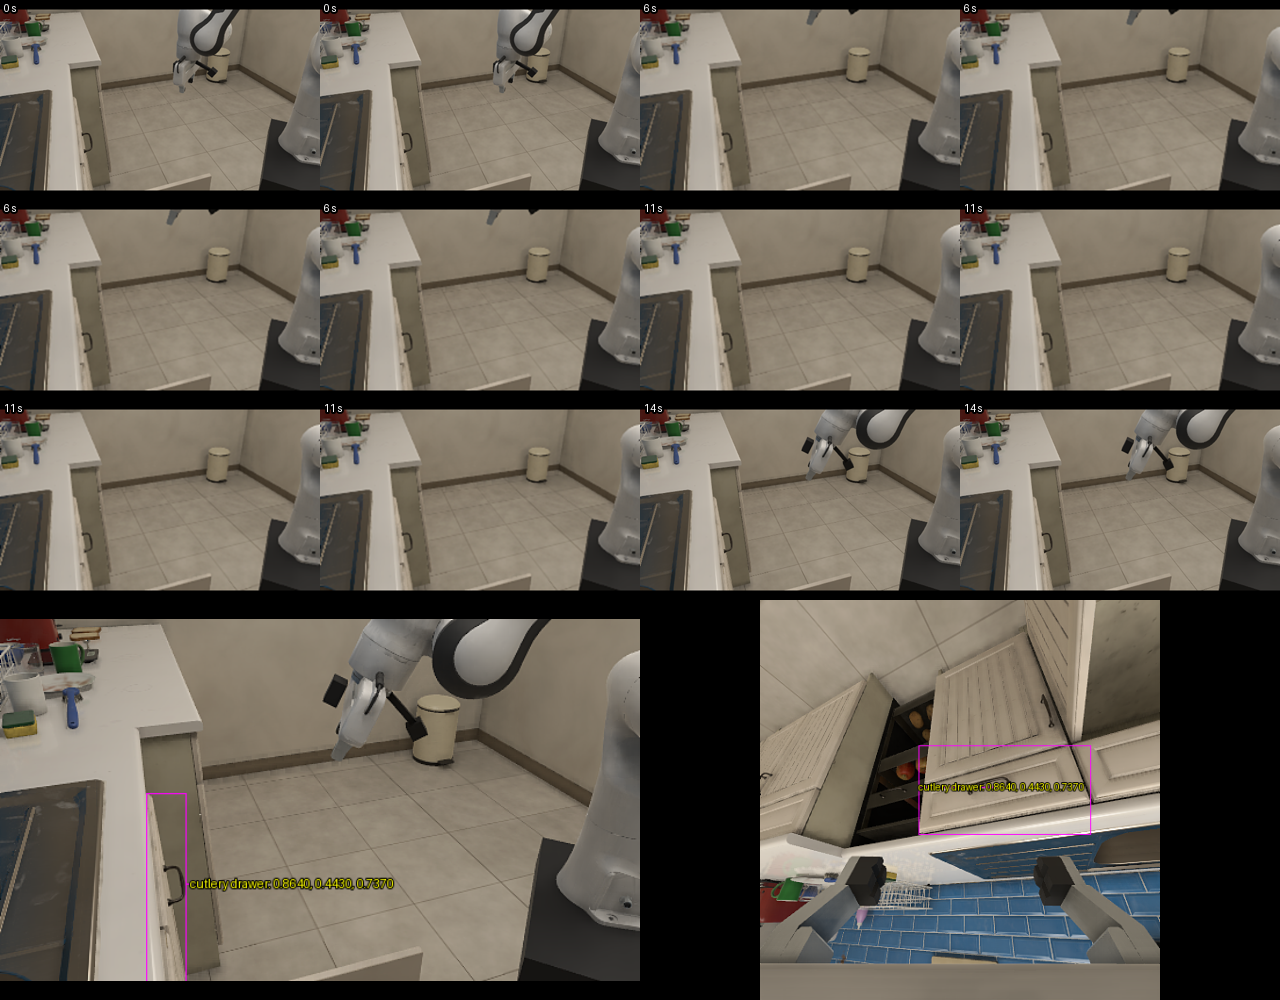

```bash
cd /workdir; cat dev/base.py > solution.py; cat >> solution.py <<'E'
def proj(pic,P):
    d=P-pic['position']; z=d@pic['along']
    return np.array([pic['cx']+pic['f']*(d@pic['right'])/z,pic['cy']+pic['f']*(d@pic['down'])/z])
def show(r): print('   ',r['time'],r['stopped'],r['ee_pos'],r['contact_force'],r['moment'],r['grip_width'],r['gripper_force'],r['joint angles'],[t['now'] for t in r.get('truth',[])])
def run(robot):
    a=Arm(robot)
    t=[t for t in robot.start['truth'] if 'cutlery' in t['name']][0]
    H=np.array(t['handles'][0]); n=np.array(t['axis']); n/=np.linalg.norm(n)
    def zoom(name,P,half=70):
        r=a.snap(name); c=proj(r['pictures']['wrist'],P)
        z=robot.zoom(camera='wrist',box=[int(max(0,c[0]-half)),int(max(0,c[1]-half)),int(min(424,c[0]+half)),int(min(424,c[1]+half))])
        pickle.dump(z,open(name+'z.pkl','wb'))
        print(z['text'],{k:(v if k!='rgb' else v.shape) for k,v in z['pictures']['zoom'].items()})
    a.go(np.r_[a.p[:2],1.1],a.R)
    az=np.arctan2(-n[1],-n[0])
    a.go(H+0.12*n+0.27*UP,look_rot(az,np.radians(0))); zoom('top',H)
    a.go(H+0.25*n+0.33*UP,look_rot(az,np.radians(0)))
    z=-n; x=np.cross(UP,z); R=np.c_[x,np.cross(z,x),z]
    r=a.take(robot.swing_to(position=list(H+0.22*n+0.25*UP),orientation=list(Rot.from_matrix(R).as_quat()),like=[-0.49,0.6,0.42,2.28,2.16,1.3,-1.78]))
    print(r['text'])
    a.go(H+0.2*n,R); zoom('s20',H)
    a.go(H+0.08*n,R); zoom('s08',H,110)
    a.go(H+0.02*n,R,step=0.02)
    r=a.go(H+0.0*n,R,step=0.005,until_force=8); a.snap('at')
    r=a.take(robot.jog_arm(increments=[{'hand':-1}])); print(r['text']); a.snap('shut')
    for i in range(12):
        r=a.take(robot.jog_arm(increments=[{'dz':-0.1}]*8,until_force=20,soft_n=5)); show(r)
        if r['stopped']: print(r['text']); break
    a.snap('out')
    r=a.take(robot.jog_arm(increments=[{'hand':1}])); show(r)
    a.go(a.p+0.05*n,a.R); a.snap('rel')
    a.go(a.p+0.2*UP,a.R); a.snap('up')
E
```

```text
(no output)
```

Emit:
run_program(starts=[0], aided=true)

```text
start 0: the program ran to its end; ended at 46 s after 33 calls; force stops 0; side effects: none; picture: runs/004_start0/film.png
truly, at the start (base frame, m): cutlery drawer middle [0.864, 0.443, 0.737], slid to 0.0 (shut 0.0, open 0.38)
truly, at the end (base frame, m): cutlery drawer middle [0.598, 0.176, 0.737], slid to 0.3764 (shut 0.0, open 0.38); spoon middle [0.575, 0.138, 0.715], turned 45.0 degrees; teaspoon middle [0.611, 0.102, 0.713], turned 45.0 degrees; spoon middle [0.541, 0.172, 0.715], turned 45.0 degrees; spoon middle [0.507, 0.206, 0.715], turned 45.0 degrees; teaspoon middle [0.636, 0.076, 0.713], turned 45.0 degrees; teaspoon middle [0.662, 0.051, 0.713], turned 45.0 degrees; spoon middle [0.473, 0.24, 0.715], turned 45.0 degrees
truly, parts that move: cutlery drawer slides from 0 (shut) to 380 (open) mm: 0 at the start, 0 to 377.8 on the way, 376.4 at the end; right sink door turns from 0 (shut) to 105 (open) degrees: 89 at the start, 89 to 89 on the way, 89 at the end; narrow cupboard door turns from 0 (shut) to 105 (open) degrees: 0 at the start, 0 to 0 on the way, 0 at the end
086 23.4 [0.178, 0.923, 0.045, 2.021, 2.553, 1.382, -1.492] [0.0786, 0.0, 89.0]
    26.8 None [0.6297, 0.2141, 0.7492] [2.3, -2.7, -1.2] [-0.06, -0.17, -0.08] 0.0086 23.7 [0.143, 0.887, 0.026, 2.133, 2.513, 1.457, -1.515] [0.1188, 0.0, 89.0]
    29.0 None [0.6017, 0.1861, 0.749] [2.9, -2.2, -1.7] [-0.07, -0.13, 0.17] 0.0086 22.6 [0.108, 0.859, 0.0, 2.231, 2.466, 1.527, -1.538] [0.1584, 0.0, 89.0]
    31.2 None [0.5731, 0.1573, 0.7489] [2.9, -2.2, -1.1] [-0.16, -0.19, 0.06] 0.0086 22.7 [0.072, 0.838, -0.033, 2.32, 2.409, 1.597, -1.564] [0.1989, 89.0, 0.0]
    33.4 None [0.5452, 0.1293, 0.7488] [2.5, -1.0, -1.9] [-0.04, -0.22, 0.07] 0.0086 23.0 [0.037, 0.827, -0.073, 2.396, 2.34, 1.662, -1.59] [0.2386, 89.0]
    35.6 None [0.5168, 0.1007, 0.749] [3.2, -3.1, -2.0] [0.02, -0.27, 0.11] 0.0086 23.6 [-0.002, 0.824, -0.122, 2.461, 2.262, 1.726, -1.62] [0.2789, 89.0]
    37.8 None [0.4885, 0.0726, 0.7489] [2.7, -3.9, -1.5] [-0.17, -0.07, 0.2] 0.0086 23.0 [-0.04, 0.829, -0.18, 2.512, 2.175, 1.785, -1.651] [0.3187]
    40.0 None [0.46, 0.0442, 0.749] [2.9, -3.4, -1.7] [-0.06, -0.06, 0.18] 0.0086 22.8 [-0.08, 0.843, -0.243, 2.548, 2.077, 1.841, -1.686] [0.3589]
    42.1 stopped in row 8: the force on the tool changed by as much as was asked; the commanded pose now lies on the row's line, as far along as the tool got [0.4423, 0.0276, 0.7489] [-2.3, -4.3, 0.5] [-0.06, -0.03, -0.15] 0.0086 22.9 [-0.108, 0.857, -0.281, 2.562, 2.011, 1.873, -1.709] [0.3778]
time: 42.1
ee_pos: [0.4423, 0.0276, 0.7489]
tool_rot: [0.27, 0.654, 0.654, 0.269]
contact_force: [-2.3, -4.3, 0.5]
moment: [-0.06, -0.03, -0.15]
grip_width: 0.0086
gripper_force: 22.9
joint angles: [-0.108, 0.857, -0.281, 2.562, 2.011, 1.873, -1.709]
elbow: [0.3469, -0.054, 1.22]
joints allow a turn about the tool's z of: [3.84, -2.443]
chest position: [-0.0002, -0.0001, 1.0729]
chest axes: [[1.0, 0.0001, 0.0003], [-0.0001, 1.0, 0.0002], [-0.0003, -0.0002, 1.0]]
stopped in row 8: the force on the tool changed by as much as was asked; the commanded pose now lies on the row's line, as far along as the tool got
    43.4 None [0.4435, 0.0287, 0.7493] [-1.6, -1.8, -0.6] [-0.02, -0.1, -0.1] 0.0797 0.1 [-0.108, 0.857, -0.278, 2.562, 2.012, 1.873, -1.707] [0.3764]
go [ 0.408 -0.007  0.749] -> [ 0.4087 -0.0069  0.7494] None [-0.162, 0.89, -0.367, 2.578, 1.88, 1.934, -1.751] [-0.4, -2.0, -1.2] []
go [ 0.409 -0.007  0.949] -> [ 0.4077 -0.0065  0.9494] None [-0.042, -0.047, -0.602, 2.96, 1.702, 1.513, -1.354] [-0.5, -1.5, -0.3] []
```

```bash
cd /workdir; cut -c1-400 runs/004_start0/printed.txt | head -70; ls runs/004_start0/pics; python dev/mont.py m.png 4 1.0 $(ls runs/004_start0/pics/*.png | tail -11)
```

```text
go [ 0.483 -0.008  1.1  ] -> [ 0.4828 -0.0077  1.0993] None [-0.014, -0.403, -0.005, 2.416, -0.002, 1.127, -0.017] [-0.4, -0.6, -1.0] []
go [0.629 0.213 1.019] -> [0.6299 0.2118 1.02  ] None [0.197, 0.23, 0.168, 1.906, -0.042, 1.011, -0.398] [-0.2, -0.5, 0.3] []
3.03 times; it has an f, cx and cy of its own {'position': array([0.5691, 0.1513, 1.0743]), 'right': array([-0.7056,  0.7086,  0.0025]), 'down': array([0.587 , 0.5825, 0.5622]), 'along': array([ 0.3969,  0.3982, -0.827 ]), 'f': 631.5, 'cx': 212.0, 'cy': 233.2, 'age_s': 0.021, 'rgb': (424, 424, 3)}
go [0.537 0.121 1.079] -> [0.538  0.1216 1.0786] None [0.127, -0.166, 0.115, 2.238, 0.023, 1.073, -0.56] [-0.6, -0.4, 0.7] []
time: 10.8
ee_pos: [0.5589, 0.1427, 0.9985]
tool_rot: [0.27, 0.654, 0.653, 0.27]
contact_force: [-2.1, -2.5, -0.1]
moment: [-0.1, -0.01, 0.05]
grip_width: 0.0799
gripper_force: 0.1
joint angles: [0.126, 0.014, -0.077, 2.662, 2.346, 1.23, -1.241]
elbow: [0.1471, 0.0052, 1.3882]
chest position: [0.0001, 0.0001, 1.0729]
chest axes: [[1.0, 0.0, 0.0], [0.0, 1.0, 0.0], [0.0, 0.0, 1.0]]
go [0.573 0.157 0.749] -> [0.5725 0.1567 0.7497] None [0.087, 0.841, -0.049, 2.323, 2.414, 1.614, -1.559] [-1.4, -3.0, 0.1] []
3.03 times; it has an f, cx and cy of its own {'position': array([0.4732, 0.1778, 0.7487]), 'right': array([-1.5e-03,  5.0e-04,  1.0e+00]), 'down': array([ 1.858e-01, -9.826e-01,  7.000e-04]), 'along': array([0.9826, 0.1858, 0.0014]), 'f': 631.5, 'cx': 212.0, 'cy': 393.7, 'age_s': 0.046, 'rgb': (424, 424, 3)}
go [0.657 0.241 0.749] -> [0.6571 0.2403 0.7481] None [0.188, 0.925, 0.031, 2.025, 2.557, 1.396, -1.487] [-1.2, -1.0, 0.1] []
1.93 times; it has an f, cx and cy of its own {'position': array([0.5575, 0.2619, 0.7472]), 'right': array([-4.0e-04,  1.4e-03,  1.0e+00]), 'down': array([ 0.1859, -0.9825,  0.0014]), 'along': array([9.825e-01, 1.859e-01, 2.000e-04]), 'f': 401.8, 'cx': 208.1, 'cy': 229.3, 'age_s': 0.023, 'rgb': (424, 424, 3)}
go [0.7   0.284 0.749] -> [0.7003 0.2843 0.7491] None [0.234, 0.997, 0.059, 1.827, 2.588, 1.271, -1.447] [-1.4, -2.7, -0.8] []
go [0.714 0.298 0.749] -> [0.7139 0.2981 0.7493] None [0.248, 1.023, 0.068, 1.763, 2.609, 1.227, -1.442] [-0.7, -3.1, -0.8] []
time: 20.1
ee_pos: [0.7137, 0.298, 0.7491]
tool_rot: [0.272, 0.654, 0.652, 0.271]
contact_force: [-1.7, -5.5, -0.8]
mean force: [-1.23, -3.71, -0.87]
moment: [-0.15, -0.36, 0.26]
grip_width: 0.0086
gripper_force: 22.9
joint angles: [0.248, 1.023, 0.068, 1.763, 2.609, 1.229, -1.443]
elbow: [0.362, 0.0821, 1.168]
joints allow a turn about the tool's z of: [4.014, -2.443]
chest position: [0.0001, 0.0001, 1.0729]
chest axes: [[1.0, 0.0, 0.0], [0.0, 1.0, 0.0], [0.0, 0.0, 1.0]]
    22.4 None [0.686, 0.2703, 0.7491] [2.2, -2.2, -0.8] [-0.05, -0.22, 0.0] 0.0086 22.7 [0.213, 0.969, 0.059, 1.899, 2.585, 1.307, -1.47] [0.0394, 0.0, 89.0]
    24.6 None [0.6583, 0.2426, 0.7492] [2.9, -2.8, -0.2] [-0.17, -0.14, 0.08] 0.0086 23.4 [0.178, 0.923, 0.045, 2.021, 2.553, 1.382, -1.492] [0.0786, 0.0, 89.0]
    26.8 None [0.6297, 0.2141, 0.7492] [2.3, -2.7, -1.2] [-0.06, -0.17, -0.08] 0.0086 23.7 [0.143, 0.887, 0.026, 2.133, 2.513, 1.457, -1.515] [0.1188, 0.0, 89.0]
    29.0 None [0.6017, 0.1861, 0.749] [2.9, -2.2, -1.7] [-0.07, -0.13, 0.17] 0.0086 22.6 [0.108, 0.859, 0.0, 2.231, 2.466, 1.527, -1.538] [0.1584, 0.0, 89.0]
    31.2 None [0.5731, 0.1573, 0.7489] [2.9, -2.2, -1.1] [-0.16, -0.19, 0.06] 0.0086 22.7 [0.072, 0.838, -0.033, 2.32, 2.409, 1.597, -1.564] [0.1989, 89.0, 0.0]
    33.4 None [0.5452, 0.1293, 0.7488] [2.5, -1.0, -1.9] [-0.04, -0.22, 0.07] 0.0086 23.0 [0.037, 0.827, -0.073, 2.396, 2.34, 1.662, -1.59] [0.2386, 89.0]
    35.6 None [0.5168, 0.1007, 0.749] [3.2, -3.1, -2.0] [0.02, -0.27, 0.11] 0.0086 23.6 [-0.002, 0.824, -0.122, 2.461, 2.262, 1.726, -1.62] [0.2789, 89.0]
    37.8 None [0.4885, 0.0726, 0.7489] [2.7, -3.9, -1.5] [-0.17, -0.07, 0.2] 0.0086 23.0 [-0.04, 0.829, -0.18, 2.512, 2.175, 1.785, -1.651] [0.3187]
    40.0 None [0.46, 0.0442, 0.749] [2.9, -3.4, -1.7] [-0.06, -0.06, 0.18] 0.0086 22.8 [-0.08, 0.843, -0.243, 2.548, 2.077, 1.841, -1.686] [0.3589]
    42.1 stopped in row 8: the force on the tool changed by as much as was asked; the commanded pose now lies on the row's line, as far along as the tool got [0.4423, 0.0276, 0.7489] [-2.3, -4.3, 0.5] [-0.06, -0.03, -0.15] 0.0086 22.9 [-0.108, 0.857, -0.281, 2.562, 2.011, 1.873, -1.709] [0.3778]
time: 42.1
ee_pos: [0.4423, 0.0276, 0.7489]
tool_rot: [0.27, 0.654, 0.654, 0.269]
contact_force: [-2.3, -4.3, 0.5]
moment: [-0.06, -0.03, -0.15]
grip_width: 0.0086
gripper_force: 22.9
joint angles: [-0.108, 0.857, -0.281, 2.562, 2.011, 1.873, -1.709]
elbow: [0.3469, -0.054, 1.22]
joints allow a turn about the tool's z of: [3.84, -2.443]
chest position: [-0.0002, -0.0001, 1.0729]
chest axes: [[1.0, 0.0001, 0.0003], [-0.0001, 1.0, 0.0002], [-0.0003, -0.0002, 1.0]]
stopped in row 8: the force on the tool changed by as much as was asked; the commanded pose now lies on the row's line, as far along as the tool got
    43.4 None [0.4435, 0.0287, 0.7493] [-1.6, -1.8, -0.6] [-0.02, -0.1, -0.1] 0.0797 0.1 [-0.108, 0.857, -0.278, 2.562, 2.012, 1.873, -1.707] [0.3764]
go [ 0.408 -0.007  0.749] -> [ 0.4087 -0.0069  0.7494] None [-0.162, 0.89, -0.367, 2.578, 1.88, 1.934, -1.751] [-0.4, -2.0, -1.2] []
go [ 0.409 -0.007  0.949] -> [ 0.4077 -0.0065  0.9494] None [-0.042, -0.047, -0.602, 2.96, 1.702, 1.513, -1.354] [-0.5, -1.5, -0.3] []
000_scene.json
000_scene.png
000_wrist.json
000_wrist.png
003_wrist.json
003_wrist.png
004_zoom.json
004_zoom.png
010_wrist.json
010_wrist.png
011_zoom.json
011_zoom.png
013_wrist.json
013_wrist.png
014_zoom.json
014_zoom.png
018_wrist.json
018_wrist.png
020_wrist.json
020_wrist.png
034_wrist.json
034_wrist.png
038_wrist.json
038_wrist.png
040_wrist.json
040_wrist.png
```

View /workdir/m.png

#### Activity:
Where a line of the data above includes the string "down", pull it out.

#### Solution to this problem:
    return np.array([pic['cx']+pic['f']*(d@pic['right'])/z,pic['cy']+pic['f']*(d@pic['down'])/z])
3.03 times; it has an f, cx and cy of its own {'position': array([0.5691, 0.1513, 1.0743]), 'right': array([-0.7056,  0.7086,  0.0025]), 'down': array([0.587 , 0.5825, 0.5622]), 'along': array([ 0.3969,  0.3982, -0.827 ]), 'f': 631.5, 'cx': 212.0, 'cy': 233.2, 'age_s': 0.021, 'rgb': (424, 424, 3)}
3.03 times; it has an f, cx and cy of its own {'position': array([0.4732, 0.1778, 0.7487]), 'right': array([-1.5e-03,  5.0e-04,  1.0e+00]), 'down': array([ 1.858e-01, -9.826e-01,  7.000e-04]), 'along': array([0.9826, 0.1858, 0.0014]), 'f': 631.5, 'cx': 212.0, 'cy': 393.7, 'age_s': 0.046, 'rgb': (424, 424, 3)}
1.93 times; it has an f, cx and cy of its own {'position': array([0.5575, 0.2619, 0.7472]), 'right': array([-4.0e-04,  1.4e-03,  1.0e+00]), 'down': array([ 0.1859, -0.9825,  0.0014]), 'along': array([9.825e-01, 1.859e-01, 2.000e-04]), 'f': 401.8, 'cx': 208.1, 'cy': 229.3, 'age_s': 0.023, 'rgb': (424, 424, 3)}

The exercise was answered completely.